Yeah. Sean, obviously, it started. We can give directional color, right? I mean, I think-

Sean Eastman
Analyst, KeyBanc Capital Markets

Yep.

Jose Mas
CEO, MasTec, Inc.

It's fair to say that the first quarter is typically a very slow quarter. I think you know a seasonality cadence generally speaking you know roughly you know maybe a little bit better than last year but that similar kind of cadence is probably in the cards. I think when you look at the different components we'll see how the timing of clean energy comes together. It's obviously a different cadence for us now in 2023 with the addition of IEA but I think clean energy generally has a slower first quarter right?
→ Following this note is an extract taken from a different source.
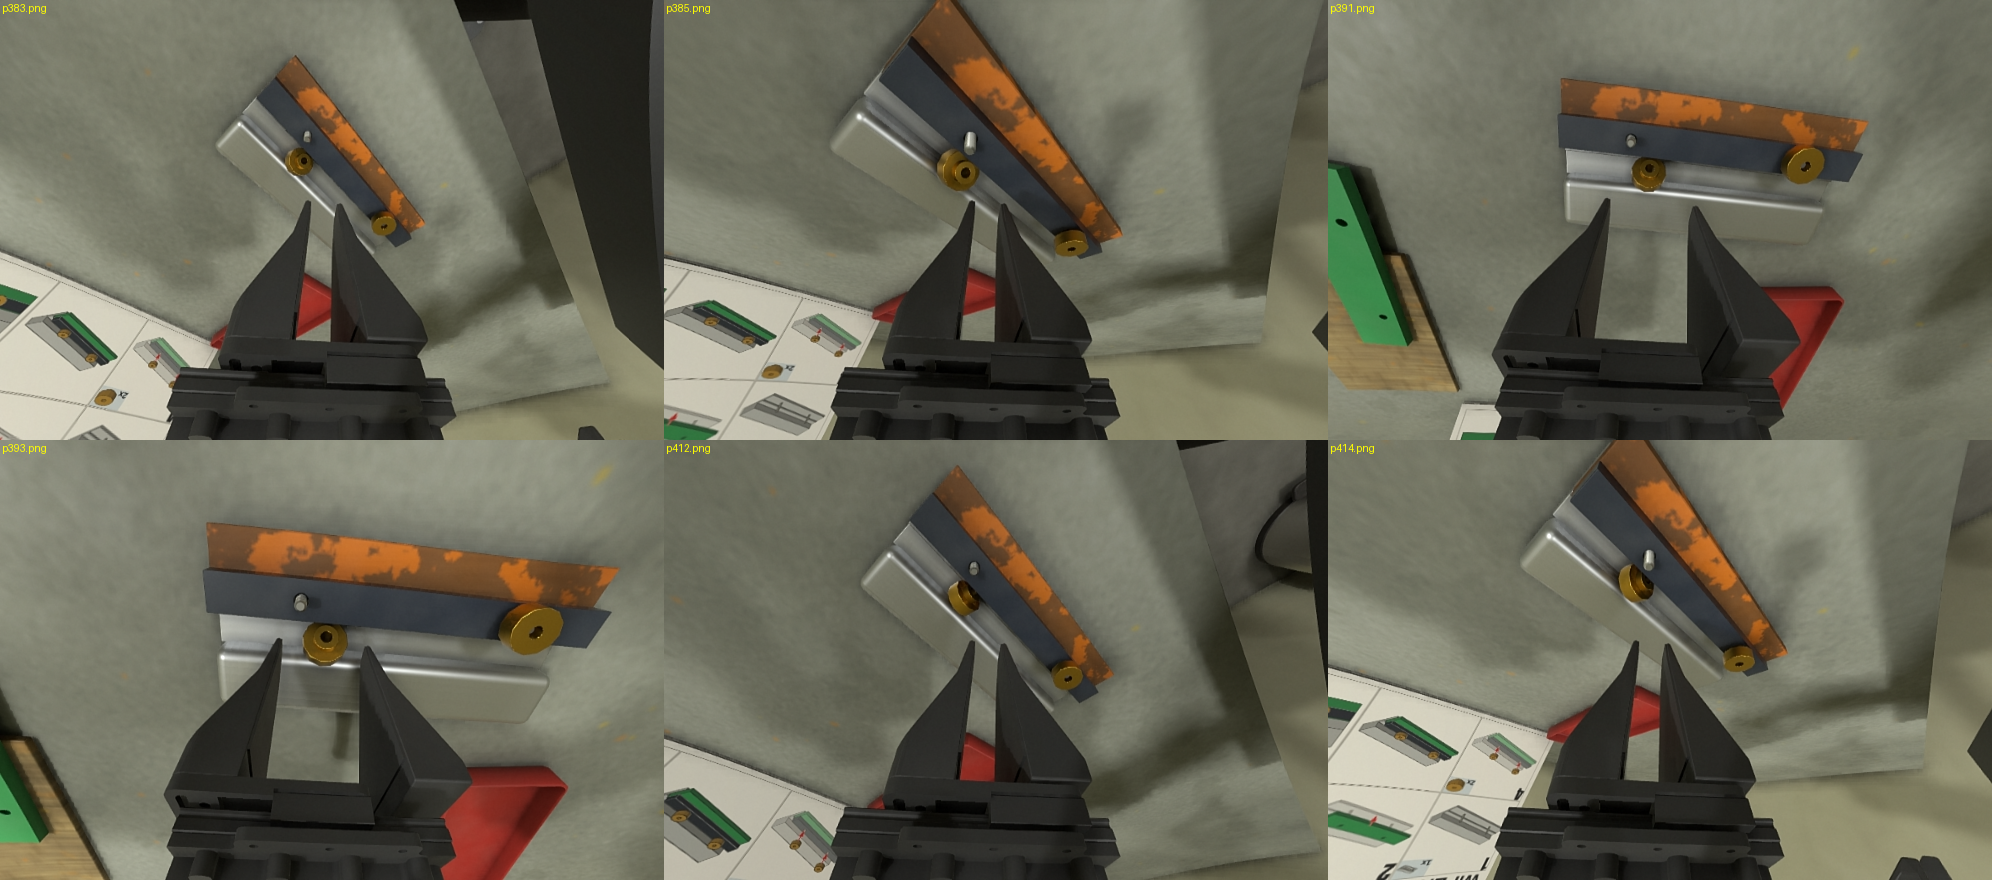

I think communication should be better in general terms because we should see some more continuation of maybe not the same rate, but certainly a higher rate of spend than what we saw in the first half of last year on 5G. Those are just some factors to consider. You know, we'll obviously give more color when we go through the guidance components. You know, I think the first quarter typically is a slow start for us, and it's not necessarily. I don't think there's a big significant change in that as we think of 2023, given what we know today.

Sean Eastman
Analyst, KeyBanc Capital Markets

Thanks.

George Pita
EVP and CFO, MasTec, Inc.

I would add a couple things to that which I think are really important. When you compare historically our first quarter, especially in 2022, the comps were really difficult because oil and gas was so big. Just take a step back. In the first quarter of 2021, we did $725 million in our oil and gas business. In the first quarter of 2022, this year, we did $211 million. We had a $500 million drop off in the first quarter of the year. When you look at the second quarter, we had almost a $280 million drop off in that same oil and gas business, 2022 to 2021.

The reason I say that is our 2023 comps will be dramatically better than our 2022 comps were looking back to 2021. While in 2022, it was very pronounced, the growth we had to have to offset the oil and gas decline, that will not be the case in 2023. I think that phenomenon that we had to live through at the beginning of 2022, which was so challenging for us, which I think created a lot of the issues that we had in the first half of 2022, should not exist in the first half of 2023, making the comps dramatically better and the year being a lot more consistent relative to, you know, the look back. Obviously, we made the acquisition of IEA.

It's gonna have, you know, a huge benefit to us in the first half of the year without anything working against us. I think that's a big distinction between 2023 and 2022.

Sean Eastman
Analyst, KeyBanc Capital Markets

José Mas, George Pita, thanks very much. I appreciate it.

Jose Mas
CEO, MasTec, Inc.

Thanks, Sean. Appreciate it.

Operator

Thank you. As there are no further questions at this time, I'd like to hand the call back to José Mas.

Jose Mas
CEO, MasTec, Inc.

Yeah. Again, I just wanna thank everybody for your interest. We're, you know, happy to print the quarter that we did. We look forward to updating you again on our year-end call and laying out our guidance for 2023. Be safe and talk soon. Thank you.

Operator

Thank you. This will conclude today's conference call. Thank you for your participation, ladies and gentlemen. You may now disconnect.